ITV1 have screened a documentary on John Worboys – the Black Cab Rapist, as part of their Real Crimes’ programmes.

Although I have no trouble with this program because of its factual nature. I am however dismayed that in the pursuit of factual information I have hit a stumbling block to a request..

The week before TfL publicised  figures regarding the number of cab-related sexual assaults that had taken place for 2009/10. I, as Secretary of UNITE’s London Cab Section,  put in a request asking how many sexual assaults have been recorded involving taxis and private hire, both legal and illegal over the last year. After having to jump through several hoops, I finally got an answer.

Below is part of the reply I received from the Metropolitan Police officer dealing with my request.

Dear Mr Rose

I write in connection with your request for information which was received by the Metropolitan Police Service (MPS) on 13/09/2010.  I note you seek access to the following information:

  • I would like some accurate info regarding the number of sexual assaults that have been recorded involving taxis and private hire, both legal and illegal over the last year. A breakdown between the three would be much appreciated. .

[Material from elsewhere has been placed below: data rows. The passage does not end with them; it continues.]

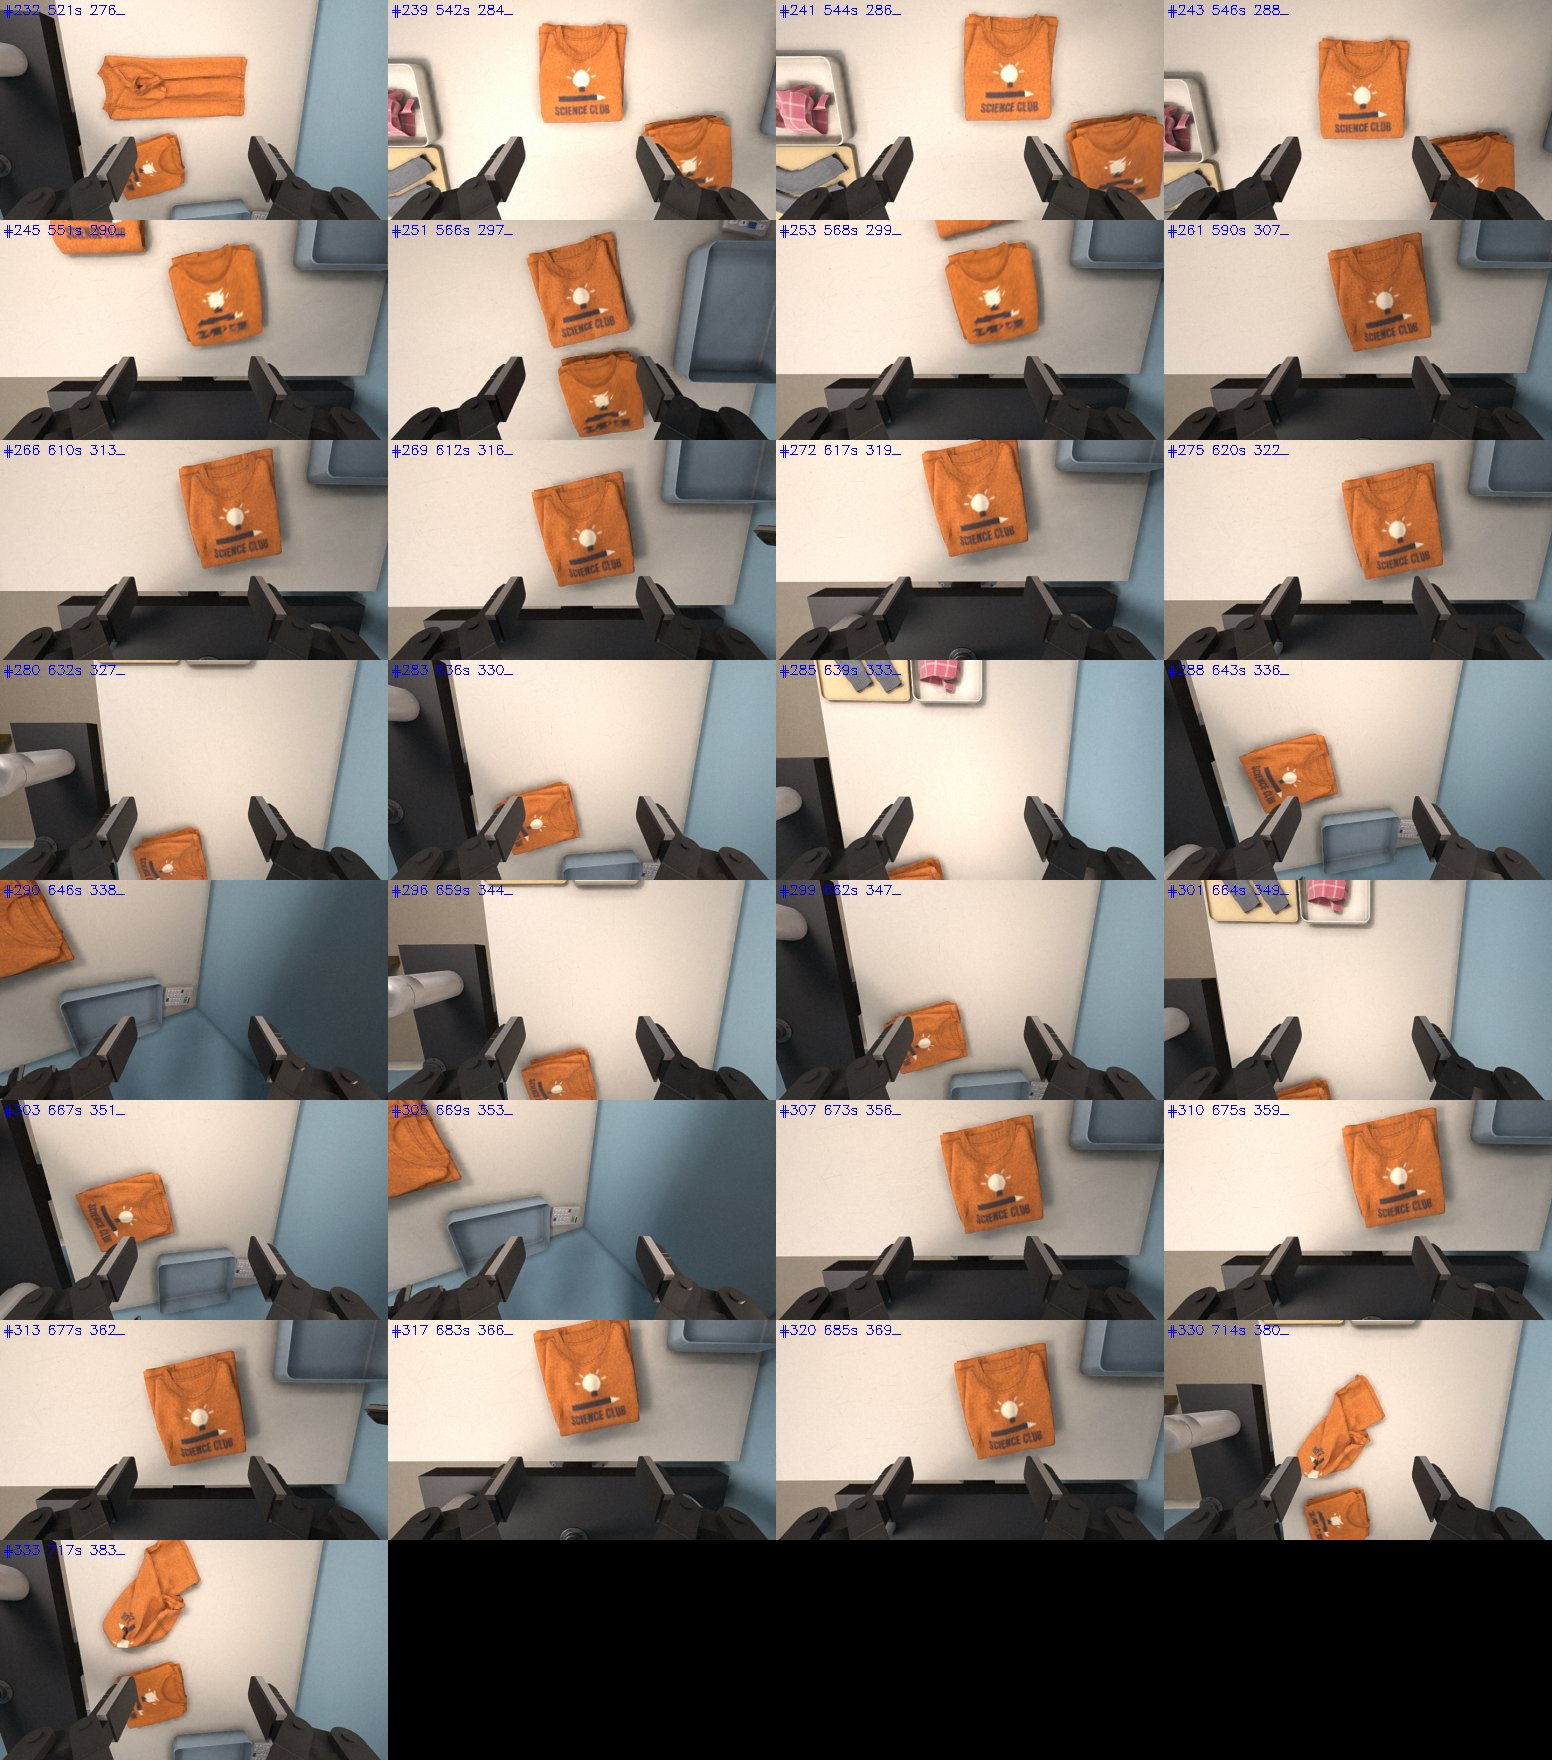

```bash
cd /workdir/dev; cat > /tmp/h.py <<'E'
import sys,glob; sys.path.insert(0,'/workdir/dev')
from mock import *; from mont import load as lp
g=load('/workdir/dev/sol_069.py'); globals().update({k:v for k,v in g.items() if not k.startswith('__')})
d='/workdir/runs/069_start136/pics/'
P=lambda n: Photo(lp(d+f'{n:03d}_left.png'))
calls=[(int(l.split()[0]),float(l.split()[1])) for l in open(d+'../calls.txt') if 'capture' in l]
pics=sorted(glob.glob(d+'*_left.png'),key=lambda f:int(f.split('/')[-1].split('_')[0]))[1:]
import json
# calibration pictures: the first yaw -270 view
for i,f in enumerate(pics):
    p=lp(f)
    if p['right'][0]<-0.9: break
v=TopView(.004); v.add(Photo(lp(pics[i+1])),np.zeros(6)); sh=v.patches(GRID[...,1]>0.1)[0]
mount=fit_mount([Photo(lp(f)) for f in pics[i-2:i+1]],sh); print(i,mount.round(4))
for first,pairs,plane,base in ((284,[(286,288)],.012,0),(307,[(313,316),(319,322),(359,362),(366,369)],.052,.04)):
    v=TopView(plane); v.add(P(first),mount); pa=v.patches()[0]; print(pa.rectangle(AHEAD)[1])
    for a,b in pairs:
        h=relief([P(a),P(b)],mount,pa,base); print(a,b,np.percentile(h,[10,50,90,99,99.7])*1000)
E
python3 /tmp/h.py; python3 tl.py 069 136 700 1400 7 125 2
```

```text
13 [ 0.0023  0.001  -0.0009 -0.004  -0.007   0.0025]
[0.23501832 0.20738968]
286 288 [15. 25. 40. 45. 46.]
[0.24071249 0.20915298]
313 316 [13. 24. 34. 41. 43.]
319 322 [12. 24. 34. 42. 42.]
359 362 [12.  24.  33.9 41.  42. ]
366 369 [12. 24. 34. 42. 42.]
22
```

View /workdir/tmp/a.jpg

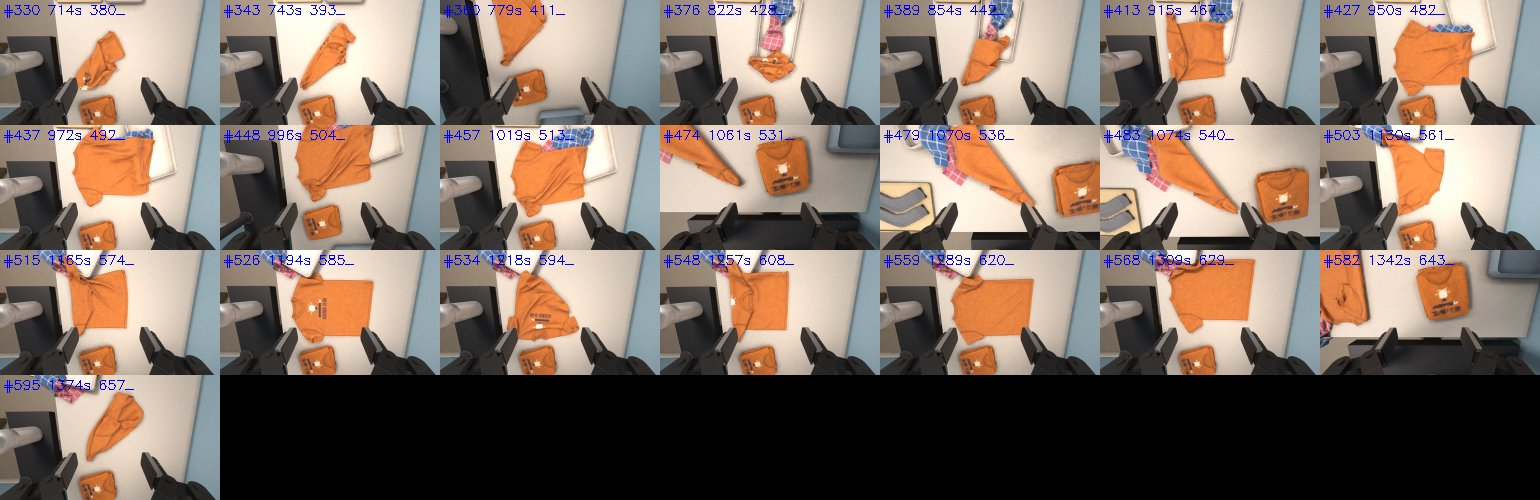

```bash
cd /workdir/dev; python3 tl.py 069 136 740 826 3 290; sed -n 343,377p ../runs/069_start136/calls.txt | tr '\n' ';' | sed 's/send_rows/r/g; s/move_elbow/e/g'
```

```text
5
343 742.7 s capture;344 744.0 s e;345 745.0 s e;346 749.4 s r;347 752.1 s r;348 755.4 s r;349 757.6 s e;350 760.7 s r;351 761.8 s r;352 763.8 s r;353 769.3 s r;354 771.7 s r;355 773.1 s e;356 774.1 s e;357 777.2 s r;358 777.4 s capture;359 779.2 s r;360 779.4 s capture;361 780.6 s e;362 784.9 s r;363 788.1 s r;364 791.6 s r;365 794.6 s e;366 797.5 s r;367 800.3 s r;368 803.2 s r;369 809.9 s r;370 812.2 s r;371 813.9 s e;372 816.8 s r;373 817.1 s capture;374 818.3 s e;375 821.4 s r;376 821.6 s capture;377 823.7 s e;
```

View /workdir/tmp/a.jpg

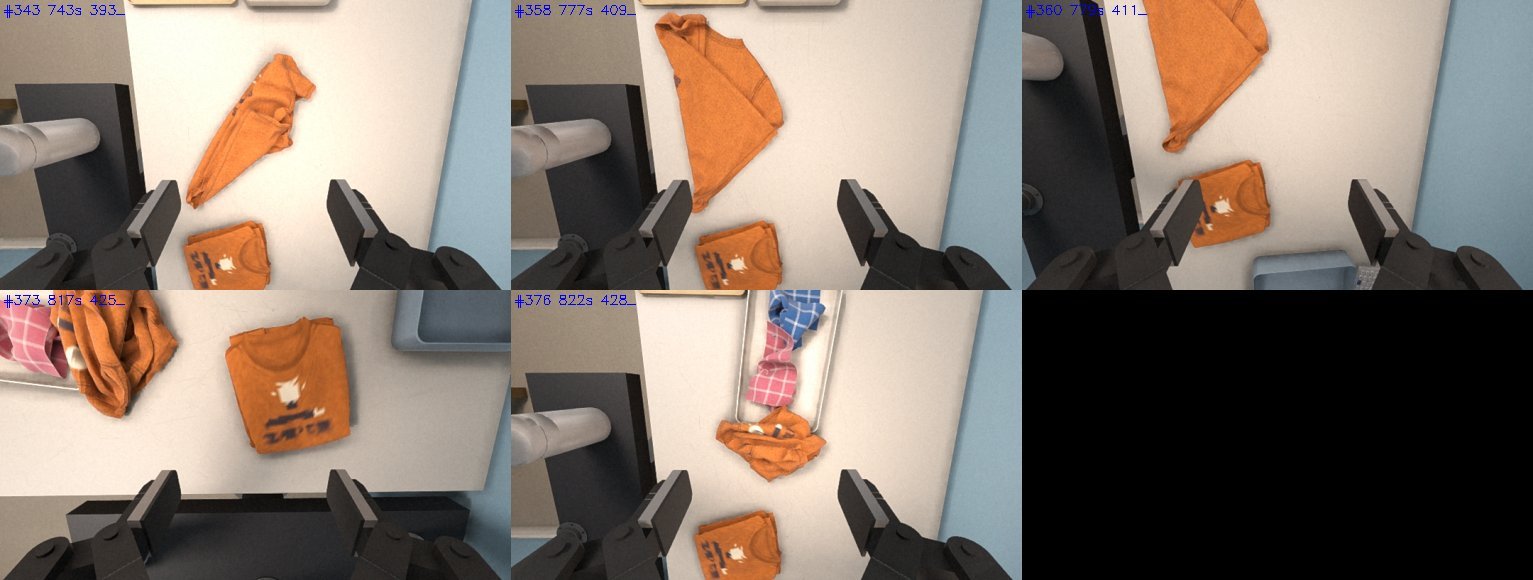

This letter is to inform you that it will not be possible to respond to your request within the cost threshold.

In accordance with the Freedom of Information Act 2000, this letter acts as a Refusal Notice. Please see the Legal Annex at the end of the letter for the relevant extracts of the legislation which apply.

Upon receiving your request, searches were conducted within the Specialist Crime Directorate – Sapphire, the Performance Information Bureau and Safer Transport Command.

I have been informed that searches would be conducted on the Crime Reporting Information System (CRIS) and details would need to be taken from each individual CRIS record to establish what category the crime falls under and if this has been defined at all.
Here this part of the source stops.